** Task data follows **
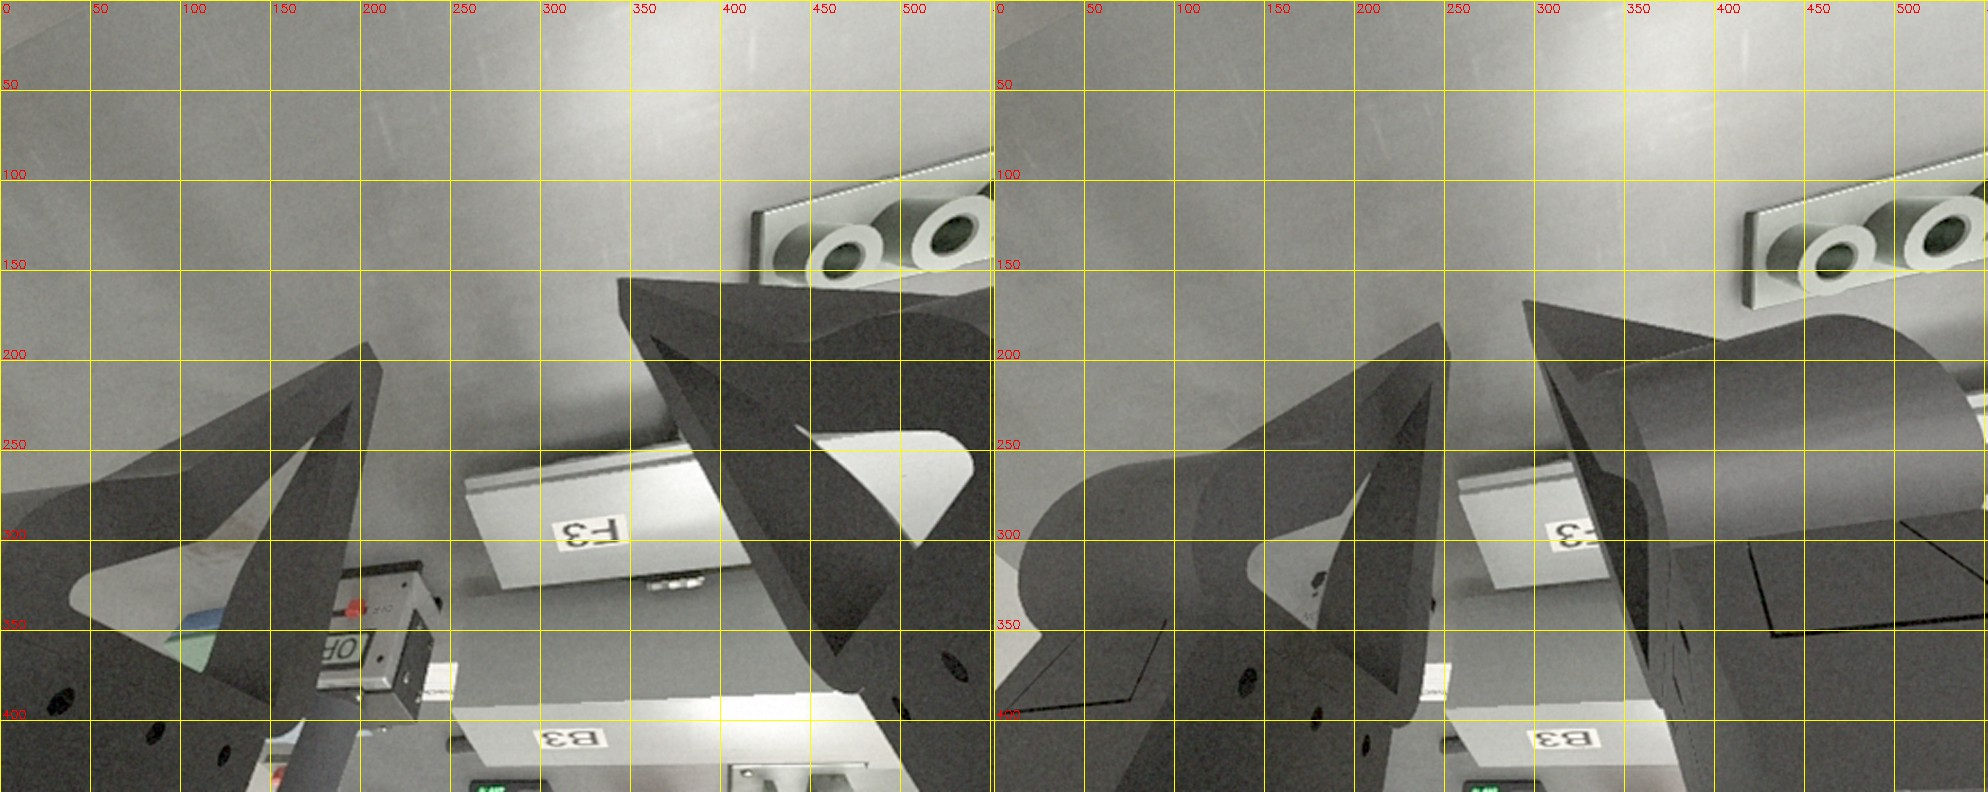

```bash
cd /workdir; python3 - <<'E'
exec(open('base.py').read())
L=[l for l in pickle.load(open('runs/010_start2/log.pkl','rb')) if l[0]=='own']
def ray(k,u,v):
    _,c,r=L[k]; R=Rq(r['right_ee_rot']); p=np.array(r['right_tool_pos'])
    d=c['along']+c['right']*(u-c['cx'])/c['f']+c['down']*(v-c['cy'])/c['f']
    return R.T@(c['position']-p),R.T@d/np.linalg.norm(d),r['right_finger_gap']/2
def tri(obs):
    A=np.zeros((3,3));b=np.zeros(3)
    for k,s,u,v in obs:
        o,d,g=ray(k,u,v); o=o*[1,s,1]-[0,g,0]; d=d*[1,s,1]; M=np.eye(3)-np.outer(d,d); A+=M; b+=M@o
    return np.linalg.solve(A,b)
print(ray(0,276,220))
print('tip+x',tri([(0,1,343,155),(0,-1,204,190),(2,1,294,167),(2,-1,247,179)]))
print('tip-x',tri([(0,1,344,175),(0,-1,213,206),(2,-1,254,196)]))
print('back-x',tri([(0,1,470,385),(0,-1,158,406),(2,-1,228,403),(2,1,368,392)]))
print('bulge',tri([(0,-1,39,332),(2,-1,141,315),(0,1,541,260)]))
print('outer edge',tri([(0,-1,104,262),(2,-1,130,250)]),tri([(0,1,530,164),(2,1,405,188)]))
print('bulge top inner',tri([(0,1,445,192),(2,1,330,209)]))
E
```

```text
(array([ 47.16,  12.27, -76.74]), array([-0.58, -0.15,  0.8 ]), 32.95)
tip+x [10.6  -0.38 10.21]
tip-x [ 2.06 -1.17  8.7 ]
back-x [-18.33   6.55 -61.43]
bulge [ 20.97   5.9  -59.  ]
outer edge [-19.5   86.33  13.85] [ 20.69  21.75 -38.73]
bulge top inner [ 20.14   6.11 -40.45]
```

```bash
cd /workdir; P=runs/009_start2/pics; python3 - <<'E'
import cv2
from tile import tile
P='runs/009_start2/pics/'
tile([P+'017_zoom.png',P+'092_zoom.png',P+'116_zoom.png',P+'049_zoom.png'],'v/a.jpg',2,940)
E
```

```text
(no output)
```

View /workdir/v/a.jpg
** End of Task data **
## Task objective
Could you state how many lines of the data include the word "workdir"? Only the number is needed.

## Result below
3